Problem was with ( ) == a[i]
I also made the same mistake
its the brackets that’s giving you ac. (a[i] & a[j]) == a[i]
== has higher preference than & operator
That’s why you got WA in first code.
got it. operator precedence, my bad sorry !
So what’s your question exactly ?
If you are asking that why second one got AC then its because (i<j) was given in question and you need to put the operands of bitwise &, in round brackets.
This is the reason you should turn on compiler warnings. I wrote the first code, and got a warning.

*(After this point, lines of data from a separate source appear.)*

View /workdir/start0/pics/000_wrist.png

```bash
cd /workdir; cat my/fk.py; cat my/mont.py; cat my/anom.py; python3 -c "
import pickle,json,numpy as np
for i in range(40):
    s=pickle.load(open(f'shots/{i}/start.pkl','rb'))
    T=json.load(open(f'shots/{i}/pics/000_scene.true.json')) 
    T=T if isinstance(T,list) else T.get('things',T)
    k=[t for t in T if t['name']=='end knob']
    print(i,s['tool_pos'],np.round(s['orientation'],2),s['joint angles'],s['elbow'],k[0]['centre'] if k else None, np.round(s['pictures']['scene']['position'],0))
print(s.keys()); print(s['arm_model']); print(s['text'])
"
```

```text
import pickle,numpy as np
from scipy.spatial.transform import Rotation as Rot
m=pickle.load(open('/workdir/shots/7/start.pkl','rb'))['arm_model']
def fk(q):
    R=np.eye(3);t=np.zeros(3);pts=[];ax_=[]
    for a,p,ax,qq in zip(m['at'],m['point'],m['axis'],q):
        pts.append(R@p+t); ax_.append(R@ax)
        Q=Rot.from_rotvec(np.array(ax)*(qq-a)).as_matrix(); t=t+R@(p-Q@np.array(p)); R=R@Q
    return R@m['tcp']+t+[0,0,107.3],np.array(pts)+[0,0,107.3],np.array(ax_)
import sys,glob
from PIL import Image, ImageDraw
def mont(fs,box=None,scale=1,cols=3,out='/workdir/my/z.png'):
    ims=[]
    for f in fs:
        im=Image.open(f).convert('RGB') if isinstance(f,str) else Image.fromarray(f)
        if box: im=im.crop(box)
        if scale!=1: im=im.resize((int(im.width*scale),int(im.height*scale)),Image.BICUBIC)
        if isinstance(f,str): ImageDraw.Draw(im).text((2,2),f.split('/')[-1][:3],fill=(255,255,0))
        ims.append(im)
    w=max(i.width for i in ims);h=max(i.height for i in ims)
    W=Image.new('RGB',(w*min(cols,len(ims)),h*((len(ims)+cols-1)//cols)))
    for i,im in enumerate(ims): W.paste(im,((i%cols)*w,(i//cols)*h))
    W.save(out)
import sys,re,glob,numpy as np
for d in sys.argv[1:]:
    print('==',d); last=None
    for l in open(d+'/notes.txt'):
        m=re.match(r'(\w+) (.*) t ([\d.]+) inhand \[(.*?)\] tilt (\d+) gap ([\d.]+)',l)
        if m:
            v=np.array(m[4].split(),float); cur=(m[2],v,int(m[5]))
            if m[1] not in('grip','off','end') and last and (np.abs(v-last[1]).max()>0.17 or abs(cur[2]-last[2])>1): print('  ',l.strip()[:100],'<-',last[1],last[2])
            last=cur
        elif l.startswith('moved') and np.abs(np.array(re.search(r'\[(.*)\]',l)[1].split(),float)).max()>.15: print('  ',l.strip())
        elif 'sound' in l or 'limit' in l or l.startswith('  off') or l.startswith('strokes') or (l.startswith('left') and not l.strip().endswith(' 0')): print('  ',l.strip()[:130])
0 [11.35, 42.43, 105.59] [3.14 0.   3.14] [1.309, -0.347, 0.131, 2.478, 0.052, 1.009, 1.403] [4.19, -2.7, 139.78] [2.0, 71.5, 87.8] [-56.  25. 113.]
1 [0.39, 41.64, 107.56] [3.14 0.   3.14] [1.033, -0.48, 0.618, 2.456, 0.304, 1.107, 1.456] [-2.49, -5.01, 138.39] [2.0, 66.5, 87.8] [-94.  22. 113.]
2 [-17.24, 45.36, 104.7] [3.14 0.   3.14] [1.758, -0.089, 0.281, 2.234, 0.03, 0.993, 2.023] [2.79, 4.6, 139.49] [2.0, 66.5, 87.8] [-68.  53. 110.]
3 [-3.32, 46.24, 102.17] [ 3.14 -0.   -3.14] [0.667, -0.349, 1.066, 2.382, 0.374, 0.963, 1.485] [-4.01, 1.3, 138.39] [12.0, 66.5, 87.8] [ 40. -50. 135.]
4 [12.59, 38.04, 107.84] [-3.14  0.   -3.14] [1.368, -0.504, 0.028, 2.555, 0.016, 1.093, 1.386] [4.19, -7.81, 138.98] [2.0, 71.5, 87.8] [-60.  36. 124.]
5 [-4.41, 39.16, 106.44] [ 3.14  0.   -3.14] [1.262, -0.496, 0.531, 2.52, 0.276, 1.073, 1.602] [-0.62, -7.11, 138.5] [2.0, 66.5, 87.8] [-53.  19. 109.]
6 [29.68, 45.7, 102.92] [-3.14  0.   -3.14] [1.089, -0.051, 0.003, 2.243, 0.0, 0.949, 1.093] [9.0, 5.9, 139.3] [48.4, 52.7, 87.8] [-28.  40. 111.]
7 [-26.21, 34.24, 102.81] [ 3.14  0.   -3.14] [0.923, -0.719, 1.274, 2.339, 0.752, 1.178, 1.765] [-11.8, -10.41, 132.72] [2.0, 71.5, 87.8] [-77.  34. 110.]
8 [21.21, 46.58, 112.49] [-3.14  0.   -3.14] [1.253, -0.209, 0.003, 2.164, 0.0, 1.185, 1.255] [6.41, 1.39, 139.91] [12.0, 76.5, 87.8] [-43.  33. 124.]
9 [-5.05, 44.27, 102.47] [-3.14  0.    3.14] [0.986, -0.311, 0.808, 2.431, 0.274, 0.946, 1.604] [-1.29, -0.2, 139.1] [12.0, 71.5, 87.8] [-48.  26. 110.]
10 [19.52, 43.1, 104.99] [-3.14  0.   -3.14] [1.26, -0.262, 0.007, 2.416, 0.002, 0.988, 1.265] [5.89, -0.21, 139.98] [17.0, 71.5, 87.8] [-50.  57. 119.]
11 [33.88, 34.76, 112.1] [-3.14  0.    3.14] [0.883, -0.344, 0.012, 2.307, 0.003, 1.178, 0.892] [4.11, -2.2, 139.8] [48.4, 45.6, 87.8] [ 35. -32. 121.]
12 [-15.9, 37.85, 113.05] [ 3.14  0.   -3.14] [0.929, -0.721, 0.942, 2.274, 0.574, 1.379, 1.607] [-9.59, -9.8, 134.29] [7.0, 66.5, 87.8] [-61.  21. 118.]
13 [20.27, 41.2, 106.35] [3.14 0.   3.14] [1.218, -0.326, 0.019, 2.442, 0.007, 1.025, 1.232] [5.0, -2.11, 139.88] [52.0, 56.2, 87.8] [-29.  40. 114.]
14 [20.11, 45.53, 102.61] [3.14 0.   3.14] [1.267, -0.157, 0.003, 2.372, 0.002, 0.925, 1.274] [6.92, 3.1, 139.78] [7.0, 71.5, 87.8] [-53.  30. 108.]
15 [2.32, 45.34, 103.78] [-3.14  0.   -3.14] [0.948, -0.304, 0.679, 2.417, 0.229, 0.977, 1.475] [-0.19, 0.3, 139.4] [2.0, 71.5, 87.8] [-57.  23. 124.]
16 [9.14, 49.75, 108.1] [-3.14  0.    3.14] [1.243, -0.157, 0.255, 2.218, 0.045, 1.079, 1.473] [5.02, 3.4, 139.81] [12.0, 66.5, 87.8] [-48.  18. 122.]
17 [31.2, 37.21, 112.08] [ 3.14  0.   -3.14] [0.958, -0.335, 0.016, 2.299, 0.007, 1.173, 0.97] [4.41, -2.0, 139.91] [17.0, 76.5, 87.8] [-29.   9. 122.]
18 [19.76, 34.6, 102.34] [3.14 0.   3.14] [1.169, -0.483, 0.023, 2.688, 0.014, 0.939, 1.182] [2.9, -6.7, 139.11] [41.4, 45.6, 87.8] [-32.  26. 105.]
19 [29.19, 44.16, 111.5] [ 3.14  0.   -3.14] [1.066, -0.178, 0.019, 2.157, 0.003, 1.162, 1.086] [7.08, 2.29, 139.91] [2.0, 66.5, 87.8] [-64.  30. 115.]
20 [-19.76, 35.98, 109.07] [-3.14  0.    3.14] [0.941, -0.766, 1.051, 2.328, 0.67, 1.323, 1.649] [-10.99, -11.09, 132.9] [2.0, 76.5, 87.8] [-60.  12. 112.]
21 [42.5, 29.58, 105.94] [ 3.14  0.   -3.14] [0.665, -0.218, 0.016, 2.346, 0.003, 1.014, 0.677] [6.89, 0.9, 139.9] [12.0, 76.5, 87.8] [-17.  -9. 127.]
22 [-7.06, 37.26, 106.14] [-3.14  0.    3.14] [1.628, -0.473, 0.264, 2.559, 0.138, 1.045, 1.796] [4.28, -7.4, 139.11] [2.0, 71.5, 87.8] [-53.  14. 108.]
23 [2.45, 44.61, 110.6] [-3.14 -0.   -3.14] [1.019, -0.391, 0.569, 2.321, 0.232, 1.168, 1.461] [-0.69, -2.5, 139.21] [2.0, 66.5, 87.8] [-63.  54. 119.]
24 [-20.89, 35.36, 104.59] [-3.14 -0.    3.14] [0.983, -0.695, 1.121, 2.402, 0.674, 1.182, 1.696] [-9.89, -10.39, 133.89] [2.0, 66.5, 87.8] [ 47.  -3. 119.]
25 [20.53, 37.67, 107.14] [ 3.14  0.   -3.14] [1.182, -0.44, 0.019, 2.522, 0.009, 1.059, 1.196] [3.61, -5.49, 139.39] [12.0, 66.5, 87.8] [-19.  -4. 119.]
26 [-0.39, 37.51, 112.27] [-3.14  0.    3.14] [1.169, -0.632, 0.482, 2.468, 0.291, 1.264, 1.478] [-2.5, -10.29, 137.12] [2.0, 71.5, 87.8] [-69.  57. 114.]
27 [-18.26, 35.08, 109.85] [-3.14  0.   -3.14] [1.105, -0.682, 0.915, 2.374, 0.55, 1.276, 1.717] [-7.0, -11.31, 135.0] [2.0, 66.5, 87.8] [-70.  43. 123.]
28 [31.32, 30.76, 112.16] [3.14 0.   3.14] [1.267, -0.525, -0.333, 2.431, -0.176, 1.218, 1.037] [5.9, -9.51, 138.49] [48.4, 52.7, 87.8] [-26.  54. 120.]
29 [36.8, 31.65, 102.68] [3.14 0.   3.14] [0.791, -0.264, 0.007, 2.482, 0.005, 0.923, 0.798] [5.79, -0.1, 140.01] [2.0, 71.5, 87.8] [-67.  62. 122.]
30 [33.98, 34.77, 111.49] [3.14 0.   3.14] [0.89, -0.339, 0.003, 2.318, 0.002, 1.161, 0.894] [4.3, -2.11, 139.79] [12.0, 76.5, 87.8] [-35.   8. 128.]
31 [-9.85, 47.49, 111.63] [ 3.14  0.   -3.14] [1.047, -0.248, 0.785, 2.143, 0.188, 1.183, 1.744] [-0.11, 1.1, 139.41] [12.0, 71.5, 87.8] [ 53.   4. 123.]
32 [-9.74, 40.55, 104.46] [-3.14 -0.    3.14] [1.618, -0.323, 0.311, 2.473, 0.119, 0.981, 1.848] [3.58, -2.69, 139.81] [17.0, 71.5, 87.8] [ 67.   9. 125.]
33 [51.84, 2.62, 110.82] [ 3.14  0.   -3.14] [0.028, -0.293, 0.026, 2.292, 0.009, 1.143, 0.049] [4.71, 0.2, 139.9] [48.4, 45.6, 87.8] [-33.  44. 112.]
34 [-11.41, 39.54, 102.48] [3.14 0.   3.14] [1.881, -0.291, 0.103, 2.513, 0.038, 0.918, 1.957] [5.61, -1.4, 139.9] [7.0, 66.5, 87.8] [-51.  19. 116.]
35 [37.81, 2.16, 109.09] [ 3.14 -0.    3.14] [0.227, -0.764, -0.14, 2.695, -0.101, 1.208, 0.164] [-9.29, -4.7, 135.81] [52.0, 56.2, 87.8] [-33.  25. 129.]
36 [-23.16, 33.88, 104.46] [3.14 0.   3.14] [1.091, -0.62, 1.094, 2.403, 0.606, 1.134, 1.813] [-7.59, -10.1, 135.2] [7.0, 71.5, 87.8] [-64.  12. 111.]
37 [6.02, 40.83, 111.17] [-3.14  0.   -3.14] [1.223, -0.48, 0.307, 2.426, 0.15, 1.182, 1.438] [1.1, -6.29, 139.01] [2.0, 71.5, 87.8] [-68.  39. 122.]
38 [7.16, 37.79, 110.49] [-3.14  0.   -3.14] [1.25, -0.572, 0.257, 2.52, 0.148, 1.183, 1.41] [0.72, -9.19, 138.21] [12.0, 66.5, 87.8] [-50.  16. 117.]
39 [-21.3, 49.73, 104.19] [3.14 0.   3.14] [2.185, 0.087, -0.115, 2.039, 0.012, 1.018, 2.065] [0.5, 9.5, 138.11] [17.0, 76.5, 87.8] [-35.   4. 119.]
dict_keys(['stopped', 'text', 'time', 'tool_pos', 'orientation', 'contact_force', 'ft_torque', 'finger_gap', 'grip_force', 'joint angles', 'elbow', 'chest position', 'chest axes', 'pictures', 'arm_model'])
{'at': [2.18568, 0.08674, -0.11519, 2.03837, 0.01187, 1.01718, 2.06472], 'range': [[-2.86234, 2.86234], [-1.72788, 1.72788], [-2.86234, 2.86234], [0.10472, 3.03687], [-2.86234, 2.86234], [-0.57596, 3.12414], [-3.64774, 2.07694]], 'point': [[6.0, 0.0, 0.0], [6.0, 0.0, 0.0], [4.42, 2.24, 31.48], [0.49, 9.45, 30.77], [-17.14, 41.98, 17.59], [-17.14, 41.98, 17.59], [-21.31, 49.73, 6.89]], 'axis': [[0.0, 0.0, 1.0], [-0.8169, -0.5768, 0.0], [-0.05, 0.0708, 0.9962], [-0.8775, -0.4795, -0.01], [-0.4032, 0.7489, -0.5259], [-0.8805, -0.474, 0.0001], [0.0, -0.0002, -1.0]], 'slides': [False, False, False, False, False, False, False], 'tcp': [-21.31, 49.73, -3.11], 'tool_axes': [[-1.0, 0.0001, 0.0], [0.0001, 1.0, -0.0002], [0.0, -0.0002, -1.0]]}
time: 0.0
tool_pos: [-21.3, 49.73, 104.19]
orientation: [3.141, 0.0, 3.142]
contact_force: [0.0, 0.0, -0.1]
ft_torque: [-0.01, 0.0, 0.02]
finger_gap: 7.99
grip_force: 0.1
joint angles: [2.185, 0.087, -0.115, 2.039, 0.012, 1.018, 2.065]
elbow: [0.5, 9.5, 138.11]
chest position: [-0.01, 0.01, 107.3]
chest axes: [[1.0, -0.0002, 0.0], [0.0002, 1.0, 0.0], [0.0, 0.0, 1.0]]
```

My Geany Compiler Flags are:
Compile (F8):
g++ -std=c++17 -Wshadow -Wall -o "%e" "%f" -O2 -Wno-unused-result
Build (F9):
g++ -std=c++17 -Wshadow -Wall -o "%e" "%f" -g -fsanitize=address -fsanitize=undefined -D_GLIBCXX_DEBUG
‘==’ is done first and then ‘&’. The problem is just with the brackets.
Yes but it worked for the samples. That is why I submitted the code in the first place.
In sample all the number were same in the array
Then can you explain why it worked for the sample test case?
Just generate some test cases and check which ones have different output on the codes.
So it was intentionally done
in the first sample all the numbers were the same and in the second one, you don’t get to the point of comparison
I guess so
I think first loop should be till n-1 and the brackets .
Do the dry run you will understand .
Ps: we are checking for pairs hence why should we check for last element ?
No, j
has to be less than n
I said first loop brother
I know that. If i is n-1, j will be n but it should be less than n it won’t work.